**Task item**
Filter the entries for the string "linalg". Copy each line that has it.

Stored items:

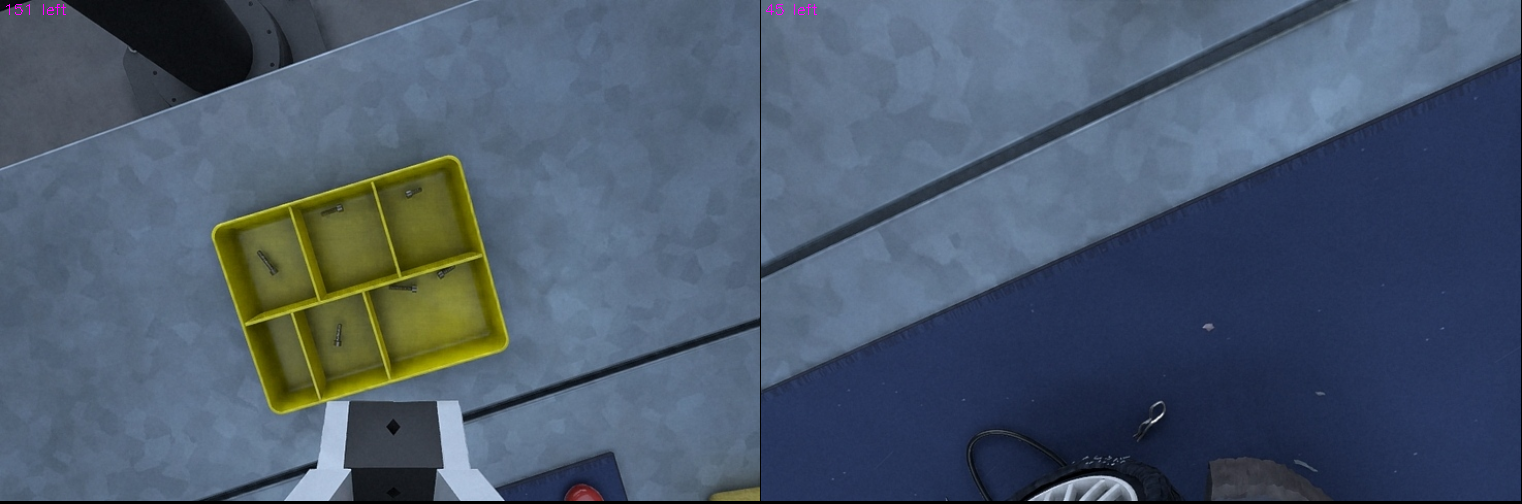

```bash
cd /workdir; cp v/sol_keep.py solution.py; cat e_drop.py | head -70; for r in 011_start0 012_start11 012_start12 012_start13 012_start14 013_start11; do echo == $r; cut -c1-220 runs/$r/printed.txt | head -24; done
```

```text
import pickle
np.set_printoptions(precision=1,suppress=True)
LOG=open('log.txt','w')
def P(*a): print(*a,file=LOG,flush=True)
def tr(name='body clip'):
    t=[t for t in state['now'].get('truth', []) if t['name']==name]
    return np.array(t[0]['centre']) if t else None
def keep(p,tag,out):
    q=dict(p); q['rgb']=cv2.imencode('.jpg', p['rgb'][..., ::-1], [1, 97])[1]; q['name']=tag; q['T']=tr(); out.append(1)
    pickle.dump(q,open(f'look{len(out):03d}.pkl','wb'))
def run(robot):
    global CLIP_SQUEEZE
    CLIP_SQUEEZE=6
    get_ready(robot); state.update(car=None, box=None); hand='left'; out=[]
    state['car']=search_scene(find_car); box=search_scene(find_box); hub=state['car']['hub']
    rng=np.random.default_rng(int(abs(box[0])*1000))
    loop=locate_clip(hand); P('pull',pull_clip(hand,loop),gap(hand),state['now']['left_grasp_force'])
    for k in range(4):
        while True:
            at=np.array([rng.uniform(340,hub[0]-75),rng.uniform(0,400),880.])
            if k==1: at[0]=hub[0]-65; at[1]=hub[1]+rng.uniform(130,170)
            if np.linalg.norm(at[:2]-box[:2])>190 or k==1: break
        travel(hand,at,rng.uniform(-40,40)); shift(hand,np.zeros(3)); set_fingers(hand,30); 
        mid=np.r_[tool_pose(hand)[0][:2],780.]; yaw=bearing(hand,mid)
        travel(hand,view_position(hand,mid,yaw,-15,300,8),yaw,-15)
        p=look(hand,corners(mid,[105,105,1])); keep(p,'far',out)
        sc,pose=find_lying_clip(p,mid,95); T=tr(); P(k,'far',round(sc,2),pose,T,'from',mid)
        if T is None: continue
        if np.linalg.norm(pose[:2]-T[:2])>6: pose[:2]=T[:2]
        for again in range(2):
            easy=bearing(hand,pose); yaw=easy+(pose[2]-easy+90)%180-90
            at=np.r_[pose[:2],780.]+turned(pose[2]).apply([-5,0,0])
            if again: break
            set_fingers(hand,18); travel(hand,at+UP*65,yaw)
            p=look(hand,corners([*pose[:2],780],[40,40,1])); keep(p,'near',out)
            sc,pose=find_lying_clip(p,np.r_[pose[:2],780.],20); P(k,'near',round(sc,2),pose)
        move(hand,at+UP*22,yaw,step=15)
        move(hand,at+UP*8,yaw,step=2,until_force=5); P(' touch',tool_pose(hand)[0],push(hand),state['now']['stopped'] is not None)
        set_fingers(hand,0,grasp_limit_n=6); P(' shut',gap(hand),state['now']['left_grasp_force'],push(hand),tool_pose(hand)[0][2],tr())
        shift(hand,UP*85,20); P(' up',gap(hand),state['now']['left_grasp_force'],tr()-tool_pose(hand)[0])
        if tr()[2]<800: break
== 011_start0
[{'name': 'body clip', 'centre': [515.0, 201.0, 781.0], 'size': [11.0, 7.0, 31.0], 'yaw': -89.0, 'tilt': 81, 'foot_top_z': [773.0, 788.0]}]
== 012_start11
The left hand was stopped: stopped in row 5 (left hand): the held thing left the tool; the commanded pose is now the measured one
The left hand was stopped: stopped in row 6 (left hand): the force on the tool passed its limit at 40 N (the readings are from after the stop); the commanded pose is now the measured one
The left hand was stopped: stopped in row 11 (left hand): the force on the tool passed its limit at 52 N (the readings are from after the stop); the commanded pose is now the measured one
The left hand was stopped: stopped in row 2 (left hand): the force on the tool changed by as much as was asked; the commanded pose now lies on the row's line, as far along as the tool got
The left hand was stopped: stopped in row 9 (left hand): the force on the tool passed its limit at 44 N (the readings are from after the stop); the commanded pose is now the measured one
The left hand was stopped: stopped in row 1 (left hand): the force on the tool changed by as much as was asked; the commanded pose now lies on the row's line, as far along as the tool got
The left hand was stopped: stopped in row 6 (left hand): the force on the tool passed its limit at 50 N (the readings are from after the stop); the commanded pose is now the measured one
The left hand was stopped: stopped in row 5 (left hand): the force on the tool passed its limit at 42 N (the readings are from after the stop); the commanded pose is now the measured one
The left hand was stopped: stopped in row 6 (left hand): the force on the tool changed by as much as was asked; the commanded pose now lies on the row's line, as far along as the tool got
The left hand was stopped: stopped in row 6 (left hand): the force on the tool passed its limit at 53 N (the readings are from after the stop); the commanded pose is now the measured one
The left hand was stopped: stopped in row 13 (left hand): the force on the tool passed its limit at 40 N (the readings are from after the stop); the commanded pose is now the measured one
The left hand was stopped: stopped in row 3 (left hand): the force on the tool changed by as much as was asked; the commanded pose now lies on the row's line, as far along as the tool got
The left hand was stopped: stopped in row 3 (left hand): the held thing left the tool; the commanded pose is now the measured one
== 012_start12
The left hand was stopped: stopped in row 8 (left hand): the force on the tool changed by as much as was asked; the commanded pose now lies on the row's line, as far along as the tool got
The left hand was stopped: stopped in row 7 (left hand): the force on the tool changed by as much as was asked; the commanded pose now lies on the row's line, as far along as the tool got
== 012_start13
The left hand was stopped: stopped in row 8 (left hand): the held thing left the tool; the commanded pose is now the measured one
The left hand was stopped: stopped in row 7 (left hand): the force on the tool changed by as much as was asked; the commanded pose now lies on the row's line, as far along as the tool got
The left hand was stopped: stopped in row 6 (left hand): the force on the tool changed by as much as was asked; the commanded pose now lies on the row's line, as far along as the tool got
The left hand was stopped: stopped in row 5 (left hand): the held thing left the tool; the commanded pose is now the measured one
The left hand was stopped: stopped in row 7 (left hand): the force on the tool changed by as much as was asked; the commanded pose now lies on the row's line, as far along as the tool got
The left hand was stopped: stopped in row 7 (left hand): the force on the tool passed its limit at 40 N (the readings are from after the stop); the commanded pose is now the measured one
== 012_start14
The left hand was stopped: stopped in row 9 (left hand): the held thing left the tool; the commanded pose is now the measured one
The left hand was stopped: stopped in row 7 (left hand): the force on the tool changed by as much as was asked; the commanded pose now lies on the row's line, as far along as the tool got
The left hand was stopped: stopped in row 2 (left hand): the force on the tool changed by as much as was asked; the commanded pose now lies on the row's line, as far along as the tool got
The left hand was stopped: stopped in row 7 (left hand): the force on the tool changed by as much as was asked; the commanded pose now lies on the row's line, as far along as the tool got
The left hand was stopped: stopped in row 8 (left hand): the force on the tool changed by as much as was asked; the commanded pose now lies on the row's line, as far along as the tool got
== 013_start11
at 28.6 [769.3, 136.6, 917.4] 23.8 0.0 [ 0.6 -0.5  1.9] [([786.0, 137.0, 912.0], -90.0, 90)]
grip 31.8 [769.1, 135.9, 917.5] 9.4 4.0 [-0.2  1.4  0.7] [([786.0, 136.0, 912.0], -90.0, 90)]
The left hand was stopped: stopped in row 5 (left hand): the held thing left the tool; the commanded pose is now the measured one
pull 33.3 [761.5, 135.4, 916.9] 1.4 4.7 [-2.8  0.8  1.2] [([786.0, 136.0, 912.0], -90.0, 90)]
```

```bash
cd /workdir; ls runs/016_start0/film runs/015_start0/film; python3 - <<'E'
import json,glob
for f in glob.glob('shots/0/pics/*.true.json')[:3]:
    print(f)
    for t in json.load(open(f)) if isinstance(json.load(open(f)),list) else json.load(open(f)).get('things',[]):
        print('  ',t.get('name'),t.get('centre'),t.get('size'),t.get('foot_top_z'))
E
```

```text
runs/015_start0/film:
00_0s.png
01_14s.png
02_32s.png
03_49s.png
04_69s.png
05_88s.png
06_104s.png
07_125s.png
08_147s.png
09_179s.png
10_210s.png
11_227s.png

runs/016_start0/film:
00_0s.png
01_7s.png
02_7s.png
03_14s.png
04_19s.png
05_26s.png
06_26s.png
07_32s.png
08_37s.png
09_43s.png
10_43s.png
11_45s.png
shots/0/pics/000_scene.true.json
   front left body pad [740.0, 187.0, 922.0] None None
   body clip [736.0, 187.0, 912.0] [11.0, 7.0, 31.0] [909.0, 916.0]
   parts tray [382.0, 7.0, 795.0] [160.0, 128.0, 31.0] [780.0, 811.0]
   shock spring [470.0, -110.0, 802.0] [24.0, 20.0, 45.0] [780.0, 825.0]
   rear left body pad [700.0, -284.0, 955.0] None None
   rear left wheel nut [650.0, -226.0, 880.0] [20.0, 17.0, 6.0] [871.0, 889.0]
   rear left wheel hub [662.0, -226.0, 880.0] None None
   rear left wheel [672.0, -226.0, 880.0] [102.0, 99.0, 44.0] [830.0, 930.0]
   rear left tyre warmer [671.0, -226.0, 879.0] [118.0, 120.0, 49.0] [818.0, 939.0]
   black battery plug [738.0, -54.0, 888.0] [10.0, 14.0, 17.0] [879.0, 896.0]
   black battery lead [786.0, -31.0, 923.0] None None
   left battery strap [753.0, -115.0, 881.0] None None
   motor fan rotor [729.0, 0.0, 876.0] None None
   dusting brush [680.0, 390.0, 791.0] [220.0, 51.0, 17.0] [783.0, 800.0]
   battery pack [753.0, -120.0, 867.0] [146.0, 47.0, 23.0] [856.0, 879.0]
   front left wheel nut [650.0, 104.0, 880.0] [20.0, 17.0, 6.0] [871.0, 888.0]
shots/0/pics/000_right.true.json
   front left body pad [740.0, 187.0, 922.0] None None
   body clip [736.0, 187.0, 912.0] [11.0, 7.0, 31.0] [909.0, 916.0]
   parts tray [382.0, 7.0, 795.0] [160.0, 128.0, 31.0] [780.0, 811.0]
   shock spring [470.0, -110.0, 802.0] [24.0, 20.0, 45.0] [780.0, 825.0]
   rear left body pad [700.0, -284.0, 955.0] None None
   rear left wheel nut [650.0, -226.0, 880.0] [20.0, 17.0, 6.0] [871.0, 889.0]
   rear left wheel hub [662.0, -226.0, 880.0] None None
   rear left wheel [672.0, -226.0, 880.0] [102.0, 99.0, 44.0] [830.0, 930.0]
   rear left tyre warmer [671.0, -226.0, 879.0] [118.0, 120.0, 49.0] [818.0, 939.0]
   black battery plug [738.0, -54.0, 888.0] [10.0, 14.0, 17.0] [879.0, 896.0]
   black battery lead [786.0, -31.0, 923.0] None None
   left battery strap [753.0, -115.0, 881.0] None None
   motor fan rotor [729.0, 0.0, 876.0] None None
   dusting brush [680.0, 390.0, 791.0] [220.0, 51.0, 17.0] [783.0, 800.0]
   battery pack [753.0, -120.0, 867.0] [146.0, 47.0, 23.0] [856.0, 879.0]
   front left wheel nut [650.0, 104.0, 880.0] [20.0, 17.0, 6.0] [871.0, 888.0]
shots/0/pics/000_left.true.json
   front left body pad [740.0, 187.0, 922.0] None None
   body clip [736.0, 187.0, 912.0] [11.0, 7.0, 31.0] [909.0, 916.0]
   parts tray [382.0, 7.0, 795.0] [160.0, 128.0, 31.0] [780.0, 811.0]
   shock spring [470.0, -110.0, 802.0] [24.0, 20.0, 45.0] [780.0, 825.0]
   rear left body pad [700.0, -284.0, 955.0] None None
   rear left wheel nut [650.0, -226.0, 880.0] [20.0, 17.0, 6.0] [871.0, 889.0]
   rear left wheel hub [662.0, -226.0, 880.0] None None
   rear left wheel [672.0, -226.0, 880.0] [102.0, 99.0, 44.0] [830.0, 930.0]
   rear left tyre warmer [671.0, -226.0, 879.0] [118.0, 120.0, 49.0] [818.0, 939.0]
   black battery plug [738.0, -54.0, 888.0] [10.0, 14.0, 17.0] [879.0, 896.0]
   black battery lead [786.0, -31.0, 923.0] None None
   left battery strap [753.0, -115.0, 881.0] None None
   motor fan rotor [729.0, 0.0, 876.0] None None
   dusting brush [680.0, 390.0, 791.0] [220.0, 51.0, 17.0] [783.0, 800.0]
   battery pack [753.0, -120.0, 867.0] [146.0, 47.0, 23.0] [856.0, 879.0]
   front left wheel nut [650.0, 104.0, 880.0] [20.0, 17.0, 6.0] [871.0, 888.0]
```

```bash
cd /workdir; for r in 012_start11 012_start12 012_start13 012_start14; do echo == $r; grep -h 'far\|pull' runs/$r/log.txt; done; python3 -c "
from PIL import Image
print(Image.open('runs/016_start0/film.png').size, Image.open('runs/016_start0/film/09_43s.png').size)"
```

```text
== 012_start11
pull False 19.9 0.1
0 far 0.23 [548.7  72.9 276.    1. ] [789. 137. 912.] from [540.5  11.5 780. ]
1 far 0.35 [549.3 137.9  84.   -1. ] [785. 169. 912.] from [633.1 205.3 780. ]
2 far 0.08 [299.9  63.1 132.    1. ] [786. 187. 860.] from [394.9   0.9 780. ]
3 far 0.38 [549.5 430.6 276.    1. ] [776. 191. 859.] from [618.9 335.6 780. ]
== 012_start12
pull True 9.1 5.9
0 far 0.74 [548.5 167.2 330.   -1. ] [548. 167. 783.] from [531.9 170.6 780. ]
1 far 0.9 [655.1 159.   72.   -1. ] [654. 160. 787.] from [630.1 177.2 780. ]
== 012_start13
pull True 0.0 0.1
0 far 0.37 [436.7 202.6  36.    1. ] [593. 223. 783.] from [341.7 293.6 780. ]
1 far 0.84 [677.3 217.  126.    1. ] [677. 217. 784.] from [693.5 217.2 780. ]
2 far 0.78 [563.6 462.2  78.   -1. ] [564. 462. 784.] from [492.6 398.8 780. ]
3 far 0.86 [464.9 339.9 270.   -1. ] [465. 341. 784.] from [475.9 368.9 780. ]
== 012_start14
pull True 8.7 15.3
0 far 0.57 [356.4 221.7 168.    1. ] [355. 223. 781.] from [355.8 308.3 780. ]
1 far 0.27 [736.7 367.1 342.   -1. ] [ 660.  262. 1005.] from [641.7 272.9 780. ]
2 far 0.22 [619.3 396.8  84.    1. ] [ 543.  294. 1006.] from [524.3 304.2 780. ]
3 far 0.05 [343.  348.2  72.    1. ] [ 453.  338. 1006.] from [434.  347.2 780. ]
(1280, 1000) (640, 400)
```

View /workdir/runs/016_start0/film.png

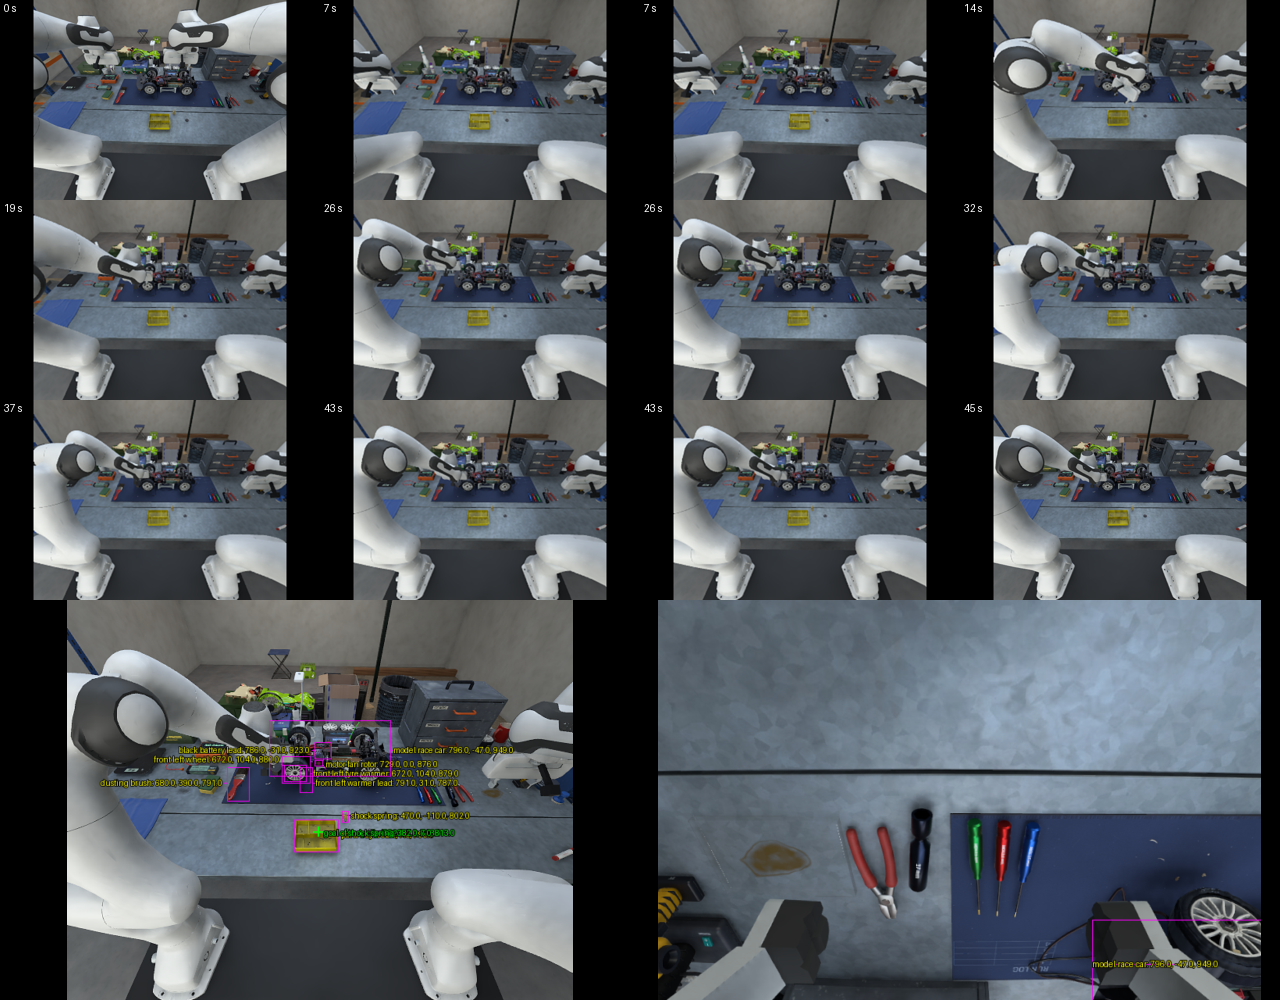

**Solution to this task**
            if np.linalg.norm(at[:2]-box[:2])>190 or k==1: break
        if np.linalg.norm(pose[:2]-T[:2])>6: pose[:2]=T[:2]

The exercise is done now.